Grundstückseigentümer bei auf das Nachbarhaus übergreifenden Brand verantwortlich

Ein Grundstückseigentümer, der einen Handwerker Reparaturarbeiten am Haus vornehmen lässt, ist gegenüber dem Nachbarn verantwortlich, wenn das Haus infolge der Arbeiten in Brand gerät und das Nachbargrundstück dabei beschädigt wird. Dass der Handwerker sorgfältig ausgesucht wurde, ändert daran nichts. So entschied der Bundesgerichtshof (Az. V ZR 311/16).

Ein Dachdecker hatte am Flachdach des beklagten Grundstückseigentümers Heißklebearbeiten fehlerhaft durchgeführt. Infolgedessen brannte das ganze Gebäude ab und auch das Nachbarhaus wurde in Mitleidenschaft gezogen.

Anders als die Untergerichte gab der Bundesgerichtshof der Klage der Versicherung des Nachbarn gegen die Beklagten statt.

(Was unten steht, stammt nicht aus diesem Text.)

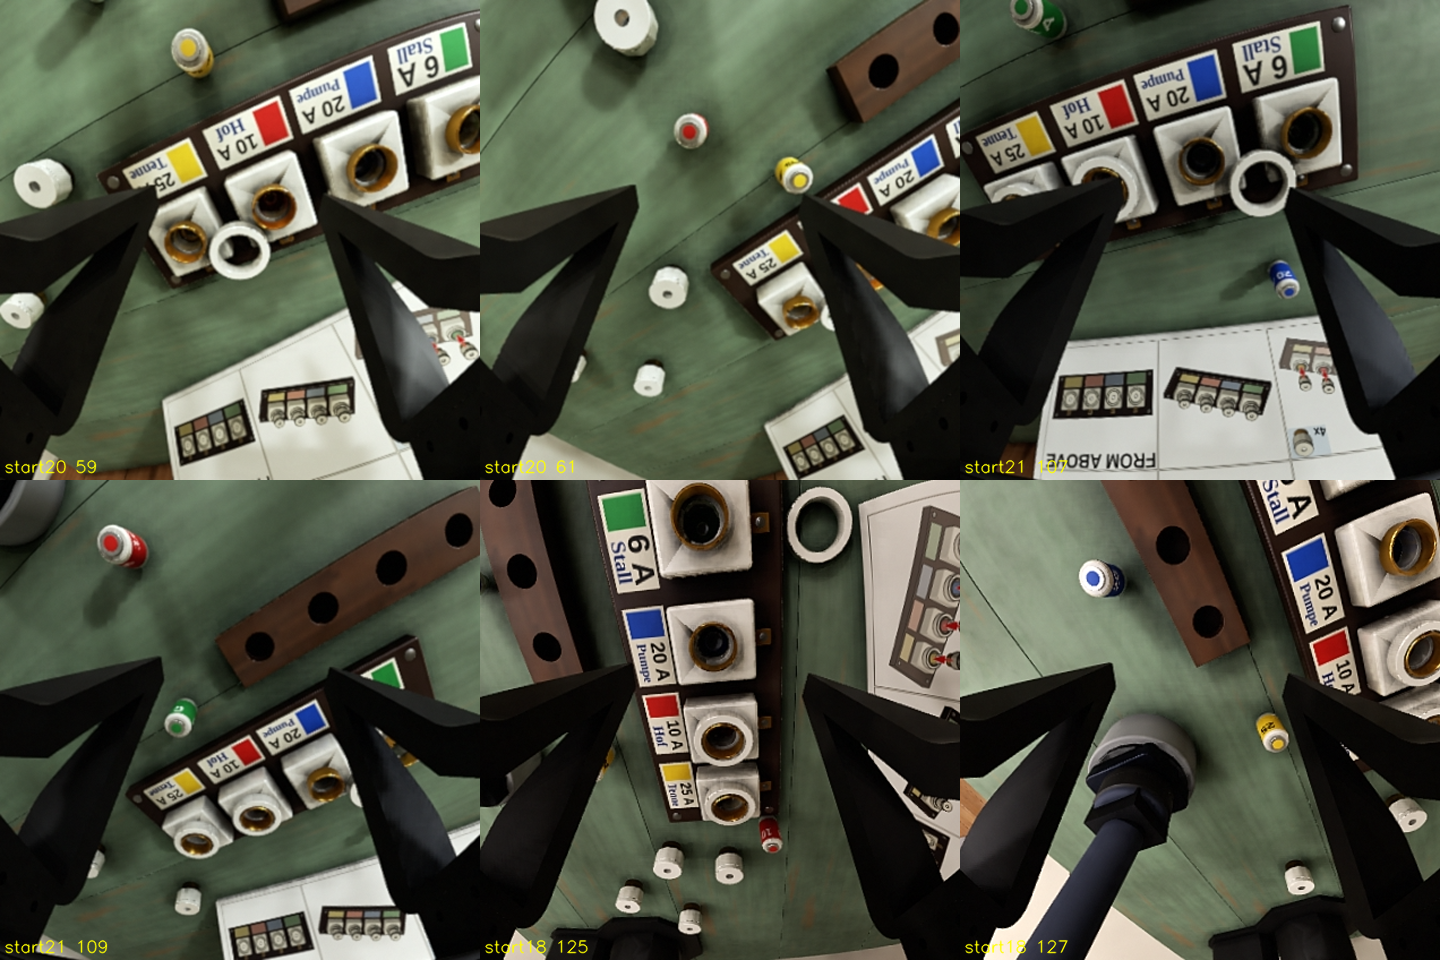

Es bestehe ein verschuldensunabhängiger nachbarrechtlicher Ausgleichsanspruch. Die Beklagten hätten als sog. mittelbare Handlungsstörer durch die Beauftragung von Dacharbeiten eine Gefahrenquelle geschaffen, sodass das Verhalten des Handwerkers – unabhängig von dessen sorgfältiger Auswahl – ihnen zuzurechnen sei.